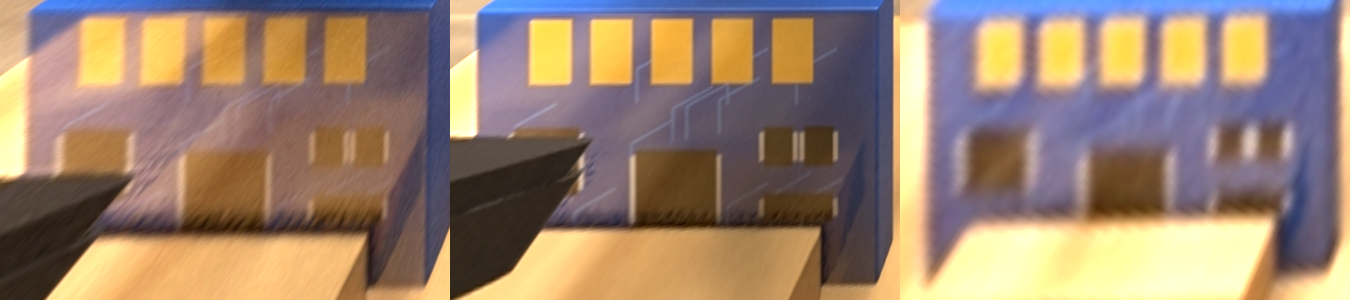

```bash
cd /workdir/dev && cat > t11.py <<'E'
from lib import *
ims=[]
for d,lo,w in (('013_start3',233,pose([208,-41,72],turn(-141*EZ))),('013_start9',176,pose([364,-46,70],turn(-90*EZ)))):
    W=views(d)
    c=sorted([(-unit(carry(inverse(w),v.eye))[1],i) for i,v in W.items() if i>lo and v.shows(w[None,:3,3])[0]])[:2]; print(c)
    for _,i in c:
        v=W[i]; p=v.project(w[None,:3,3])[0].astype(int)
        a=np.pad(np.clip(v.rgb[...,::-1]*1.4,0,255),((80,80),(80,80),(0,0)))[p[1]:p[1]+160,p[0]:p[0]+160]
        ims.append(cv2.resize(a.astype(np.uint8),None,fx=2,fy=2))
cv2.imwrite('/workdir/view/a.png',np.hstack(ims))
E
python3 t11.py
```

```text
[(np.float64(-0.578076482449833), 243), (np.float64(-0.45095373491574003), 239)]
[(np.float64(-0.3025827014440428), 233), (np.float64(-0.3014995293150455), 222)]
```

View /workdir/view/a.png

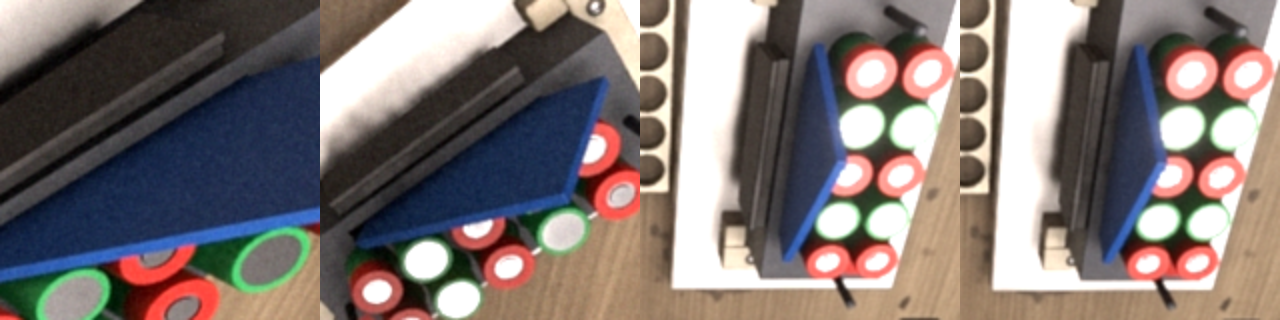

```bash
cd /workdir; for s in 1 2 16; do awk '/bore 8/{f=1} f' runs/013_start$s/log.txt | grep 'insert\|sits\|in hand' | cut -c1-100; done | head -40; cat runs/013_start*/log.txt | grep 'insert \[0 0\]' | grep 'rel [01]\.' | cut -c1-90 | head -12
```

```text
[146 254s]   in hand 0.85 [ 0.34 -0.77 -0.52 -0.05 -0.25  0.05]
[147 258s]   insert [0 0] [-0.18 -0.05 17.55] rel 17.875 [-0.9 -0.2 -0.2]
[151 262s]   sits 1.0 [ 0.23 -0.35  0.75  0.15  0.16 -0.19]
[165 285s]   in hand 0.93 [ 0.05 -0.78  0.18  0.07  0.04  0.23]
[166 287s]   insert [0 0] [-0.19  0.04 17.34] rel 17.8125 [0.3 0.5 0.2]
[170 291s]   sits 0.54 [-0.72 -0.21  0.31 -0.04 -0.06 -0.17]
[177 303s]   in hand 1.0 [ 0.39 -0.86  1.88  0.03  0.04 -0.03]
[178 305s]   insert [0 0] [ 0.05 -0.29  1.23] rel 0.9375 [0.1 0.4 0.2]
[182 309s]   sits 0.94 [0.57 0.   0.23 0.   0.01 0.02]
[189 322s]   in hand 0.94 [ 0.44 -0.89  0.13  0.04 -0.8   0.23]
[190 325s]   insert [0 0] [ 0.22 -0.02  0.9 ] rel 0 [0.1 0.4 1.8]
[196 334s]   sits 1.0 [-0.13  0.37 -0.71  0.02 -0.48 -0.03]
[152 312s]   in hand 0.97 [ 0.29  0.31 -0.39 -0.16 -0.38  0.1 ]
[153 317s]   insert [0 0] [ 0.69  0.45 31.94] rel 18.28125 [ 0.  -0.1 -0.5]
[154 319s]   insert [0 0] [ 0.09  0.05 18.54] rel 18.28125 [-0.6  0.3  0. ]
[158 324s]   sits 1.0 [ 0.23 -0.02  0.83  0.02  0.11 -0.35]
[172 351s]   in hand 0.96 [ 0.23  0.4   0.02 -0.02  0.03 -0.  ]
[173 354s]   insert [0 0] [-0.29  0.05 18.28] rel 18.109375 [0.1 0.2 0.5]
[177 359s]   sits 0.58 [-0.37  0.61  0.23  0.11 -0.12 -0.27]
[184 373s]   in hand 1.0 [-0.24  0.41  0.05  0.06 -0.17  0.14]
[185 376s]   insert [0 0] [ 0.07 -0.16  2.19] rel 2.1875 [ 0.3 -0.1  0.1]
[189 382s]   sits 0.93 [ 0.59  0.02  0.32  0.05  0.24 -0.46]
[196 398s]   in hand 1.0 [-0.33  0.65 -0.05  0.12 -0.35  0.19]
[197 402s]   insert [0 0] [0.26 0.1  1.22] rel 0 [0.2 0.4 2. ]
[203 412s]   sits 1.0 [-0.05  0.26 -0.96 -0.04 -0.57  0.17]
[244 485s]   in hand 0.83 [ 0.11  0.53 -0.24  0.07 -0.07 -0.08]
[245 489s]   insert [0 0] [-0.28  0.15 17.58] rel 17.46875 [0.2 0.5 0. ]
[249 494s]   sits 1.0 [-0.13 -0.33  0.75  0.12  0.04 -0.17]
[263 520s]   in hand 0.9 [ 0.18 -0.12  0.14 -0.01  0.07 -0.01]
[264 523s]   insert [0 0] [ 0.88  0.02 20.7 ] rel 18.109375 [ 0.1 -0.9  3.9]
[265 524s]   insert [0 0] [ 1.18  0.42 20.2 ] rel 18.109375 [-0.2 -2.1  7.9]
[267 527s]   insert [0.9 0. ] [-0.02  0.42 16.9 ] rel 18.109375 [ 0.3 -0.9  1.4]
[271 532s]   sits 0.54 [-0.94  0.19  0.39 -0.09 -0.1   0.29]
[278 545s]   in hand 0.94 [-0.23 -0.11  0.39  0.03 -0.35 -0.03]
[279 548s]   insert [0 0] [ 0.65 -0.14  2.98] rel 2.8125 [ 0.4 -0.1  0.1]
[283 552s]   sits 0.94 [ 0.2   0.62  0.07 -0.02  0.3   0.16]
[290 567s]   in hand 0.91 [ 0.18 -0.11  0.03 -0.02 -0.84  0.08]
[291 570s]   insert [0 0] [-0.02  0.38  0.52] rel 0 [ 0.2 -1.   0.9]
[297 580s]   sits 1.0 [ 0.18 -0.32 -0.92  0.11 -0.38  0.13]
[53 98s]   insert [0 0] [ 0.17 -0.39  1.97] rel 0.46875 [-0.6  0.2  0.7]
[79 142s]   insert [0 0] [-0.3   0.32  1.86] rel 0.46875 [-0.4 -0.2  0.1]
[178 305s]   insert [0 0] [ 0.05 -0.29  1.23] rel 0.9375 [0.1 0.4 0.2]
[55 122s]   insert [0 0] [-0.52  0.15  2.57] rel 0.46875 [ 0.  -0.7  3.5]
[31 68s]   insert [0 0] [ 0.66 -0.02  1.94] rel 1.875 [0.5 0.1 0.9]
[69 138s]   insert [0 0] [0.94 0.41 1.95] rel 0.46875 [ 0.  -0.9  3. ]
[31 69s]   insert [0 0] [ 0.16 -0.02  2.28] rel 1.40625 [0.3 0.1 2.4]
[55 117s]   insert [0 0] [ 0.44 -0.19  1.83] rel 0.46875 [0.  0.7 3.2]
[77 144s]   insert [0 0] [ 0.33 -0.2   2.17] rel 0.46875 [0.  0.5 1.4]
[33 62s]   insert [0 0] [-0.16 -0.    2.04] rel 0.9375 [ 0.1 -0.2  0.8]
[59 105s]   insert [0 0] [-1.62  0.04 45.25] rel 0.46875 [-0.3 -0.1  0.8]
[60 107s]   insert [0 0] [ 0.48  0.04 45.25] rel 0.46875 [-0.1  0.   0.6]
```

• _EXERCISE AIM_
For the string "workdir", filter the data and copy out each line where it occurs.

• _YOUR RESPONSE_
cd /workdir/dev && cat > t11.py <<'E'
cv2.imwrite('/workdir/view/a.png',np.hstack(ims))
View /workdir/view/a.png
cd /workdir; for s in 1 2 16; do awk '/bore 8/{f=1} f' runs/013_start$s/log.txt | grep 'insert\|sits\|in hand' | cut -c1-100; done | head -40; cat runs/013_start*/log.txt | grep 'insert \[0 0\]' | grep 'rel [01]\.' | cut -c1-90 | head -12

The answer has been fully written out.